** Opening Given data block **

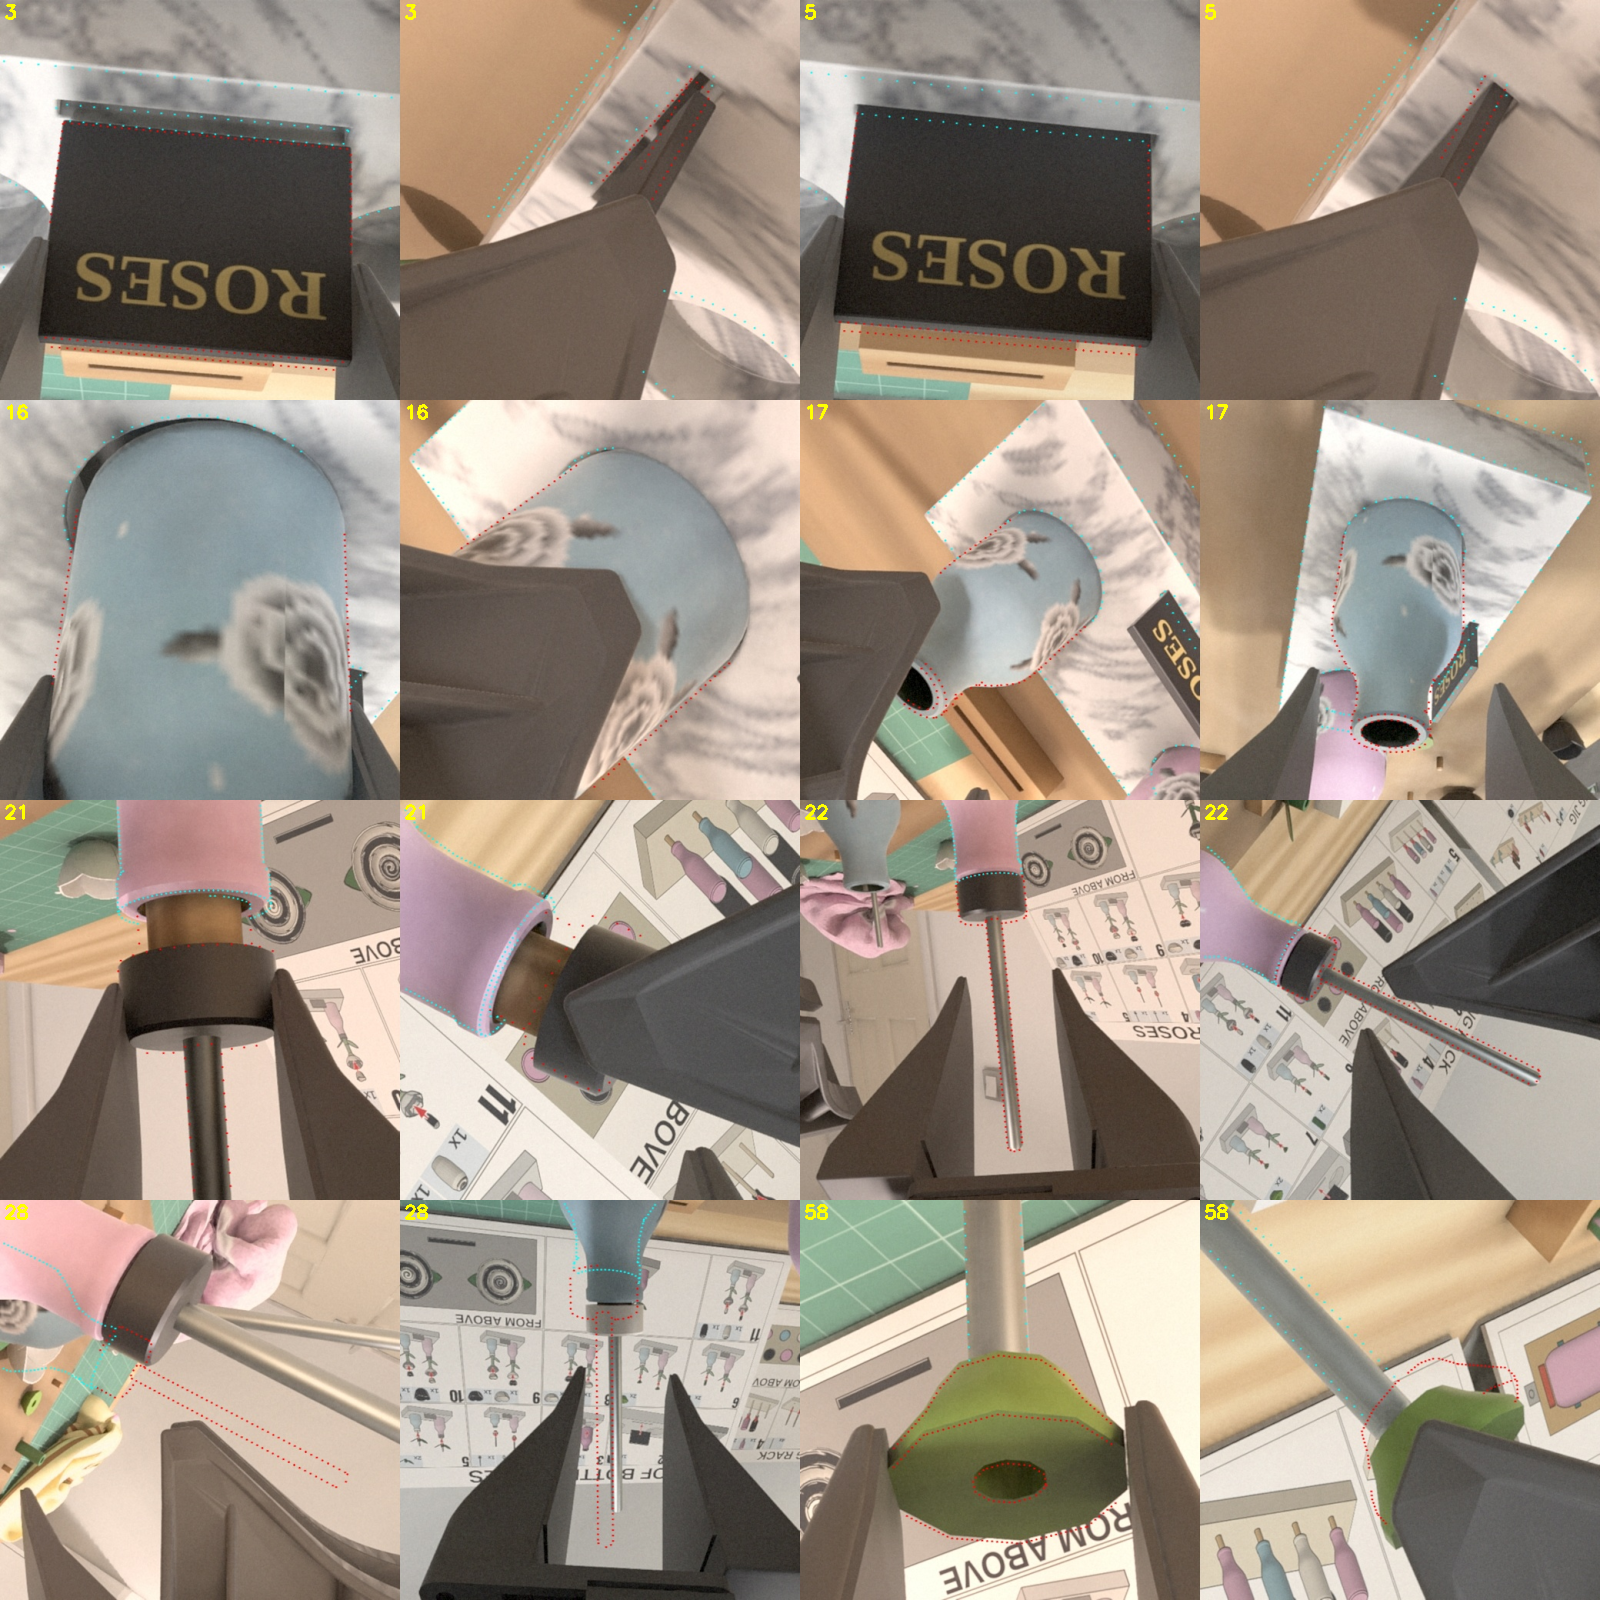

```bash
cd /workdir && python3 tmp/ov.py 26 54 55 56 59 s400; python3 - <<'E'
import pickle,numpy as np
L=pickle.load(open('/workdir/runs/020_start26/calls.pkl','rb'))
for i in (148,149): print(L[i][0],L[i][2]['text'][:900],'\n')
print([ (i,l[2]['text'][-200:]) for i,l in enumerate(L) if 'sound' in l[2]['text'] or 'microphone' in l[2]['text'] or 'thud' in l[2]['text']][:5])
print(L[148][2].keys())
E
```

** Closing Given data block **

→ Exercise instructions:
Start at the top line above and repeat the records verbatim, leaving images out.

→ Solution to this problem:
```bash
cd /workdir && python3 tmp/ov.py 26 54 55 56 59 s400; python3 - <<'E'
import pickle,numpy as np
L=pickle.load(open('/workdir/runs/020_start26/calls.pkl','rb'))
for i in (148,149): print(L[i][0],L[i][2]['text'][:900],'\n')
print([ (i,l[2]['text'][-200:]) for i,l in enumerate(L) if 'sound' in l[2]['text'] or 'microphone' in l[2]['text'] or 'thud' in l[2]['text']][:5])
print(L[148][2].keys())
E
```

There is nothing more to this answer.